The street’s first occupants were aliens of a kind, a new secular legal class who multiplied in the no-man’s-land between the City and royal Westminster after Henry VIII had evicted its educated, decadent priests. They whiled away their downtime in the same drinking holes, and curious strangers would fill their pots in exchange for a scurrilous story. By 1702 faster printing and a newly permissive censorship regime had made the world’s first newspaper, the Daily Courant, a bit of a no-brainer.

Haunted garrets?

Most of the Street’s upper storeys today are dead-eyed garrets, tenants not wanting to climb six flights for a square of bare floorboard and a grimy window. They look haunted, but are they? At some witching hour do the hacks stand up again like haunted brooms and descend the stairs? Sadly not.

What atmosphere there is remains aloft. No cheeky Cockney sparrows at street level to greet me with a Cor Blimey. No Dick Van Dykes bearing the Morning Edition on their heads. Just sandwich shop key holders, plus a quickstepping posse of mysterious men in deep hoods holding limp banana skins. My good mornings to delivery people were answered by glum silence. It was more than unfriendliness. It was some unwritten rule of the night time economy, and I had broken it.

Warm ports of comfort

The magic that is left at street level haunts the vicinities of the pubs: the George, the Bell, the Tipperary, the Olde Cock, with its fairy-tale pinnacle and Tudor footprint, all with some hint of life, even at this hour. In the back, by Lincoln’s Inn Fields, Roxy Beaujolais’ four-hundred-year-old Seven Stars has a single bare lightbulb glowing in an upper room. Beyond it, Charles Dickens’ frail old Curiosity Shop wears a splint of girders to stop it falling back into the black hole of a new development.

Dickens’ Old Curiosity Shop does its Tiny Tim impersonation.

Black was the colour of Fleet Street in its heyday: black ink, black cars, black hats, black hearts. 'Street of Shame' — Private Eye’s name for it — was stolen from a movie about a Japanese brothel. It was a world that took care of you, but it was also a world that could spit you out. For those who needed them most, the pubs were warm ports of comfort in the cruel sea of journalism, an amber necklace on a pinstriped pig.
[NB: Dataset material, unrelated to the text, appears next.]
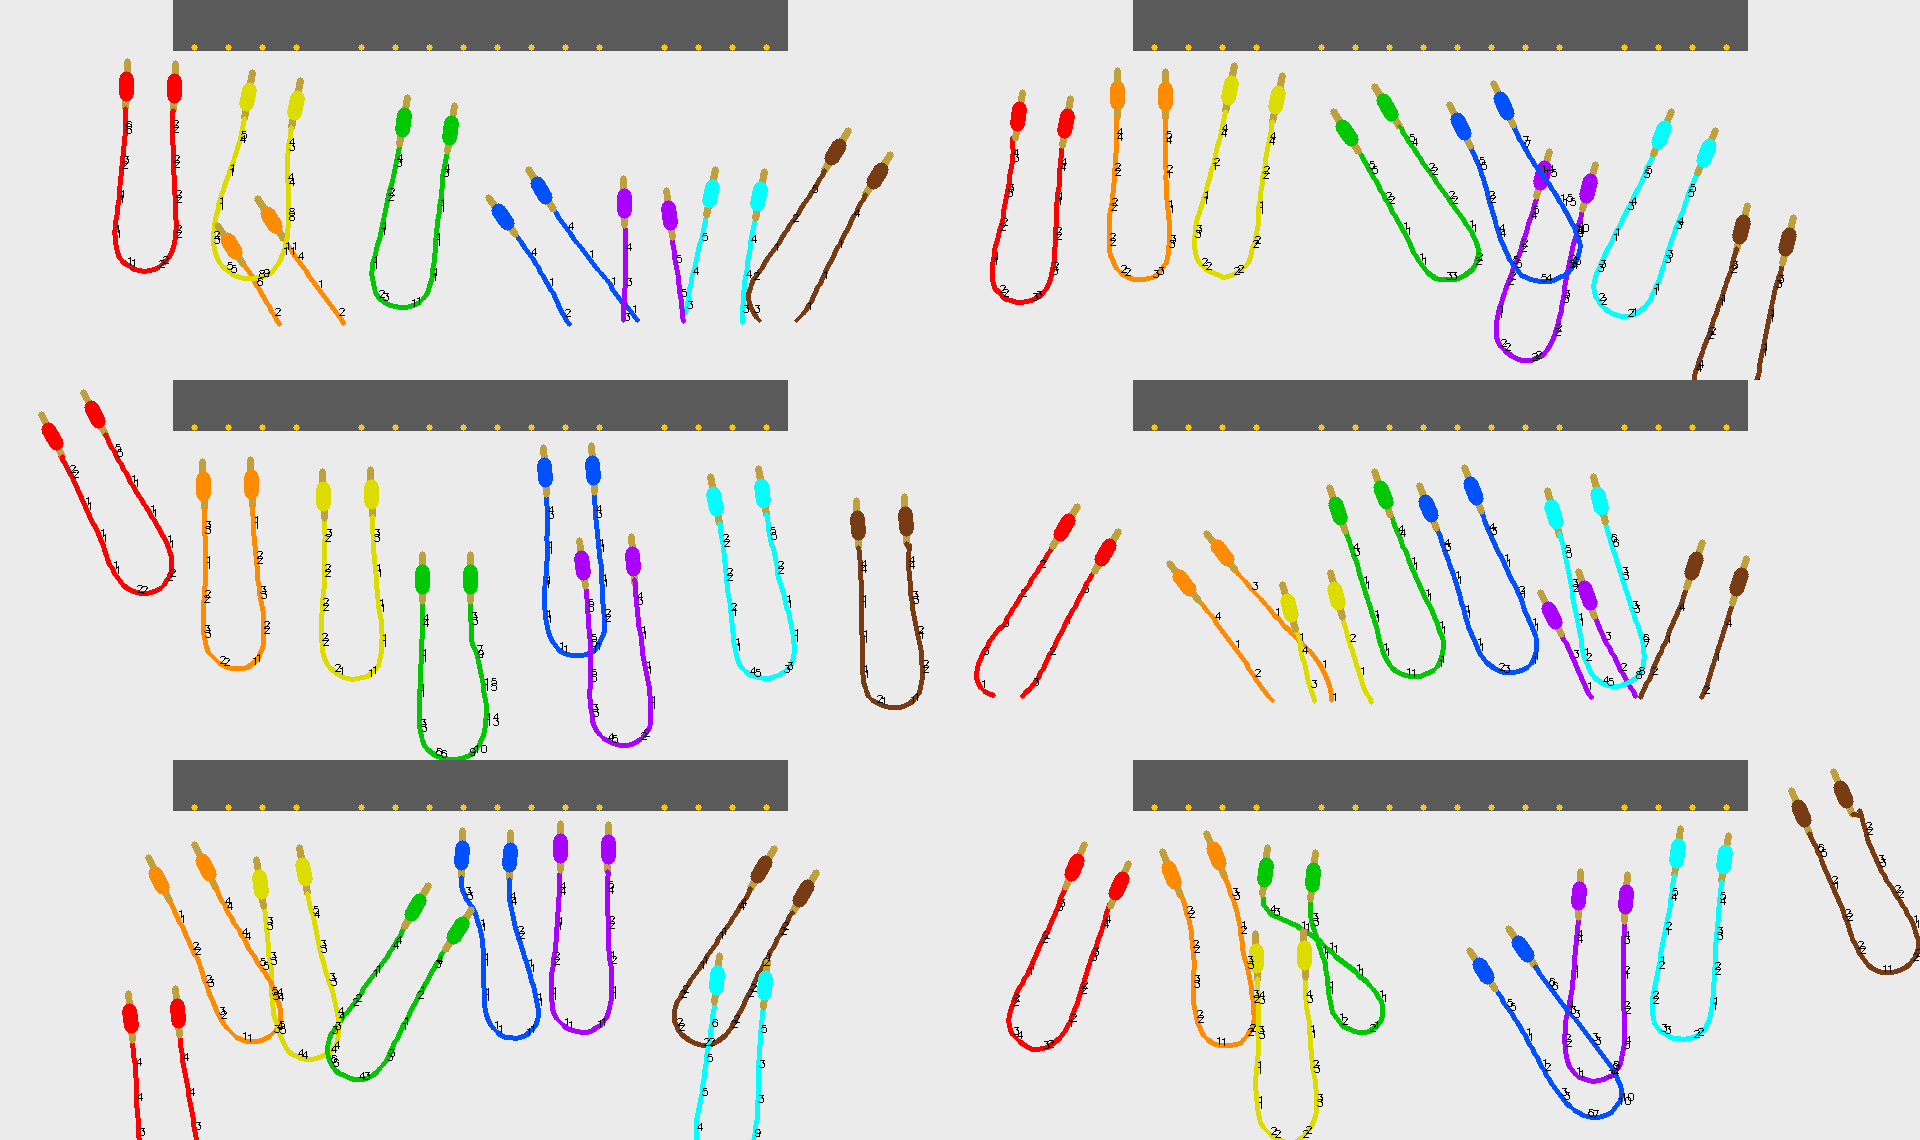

The George, normally haunted by a rakish cavalier, sadly absent this morning.

The only place open on Fleet Street

Give thanks for these pubs. Even in repose they take the edge off modernity. And give thanks for McDonald’s. Nowhere else, not even a sandwich shop, was open. Fingers numb with cold, I slipped inside, and permitted myself a small feast of bacon and egg in a sugary bun. Beverly, a cleaner from Brixton, gave me a lovely smile and told me her family stories. There was even background music. Tom Chaplin, of Keane, was walking across an empty land: “O simple thing, where have you gone/I’m getting old, and I need something to rely on”.

McDonalds is something to rely on, a dot of hope in modernity’s tundra. The bacon and egg lady was frank. They could open at five. But they open just before six, because at five there’s nobody here. Sad, but true. The first unsleeping hive of news has become a pale set of clues to past glories. The presses are gone. Edgar Wallace, honest chronicler of wars, churner out of countless words, rests in bronze profile. Trust McDonald’s to deliver the truth unvarnished.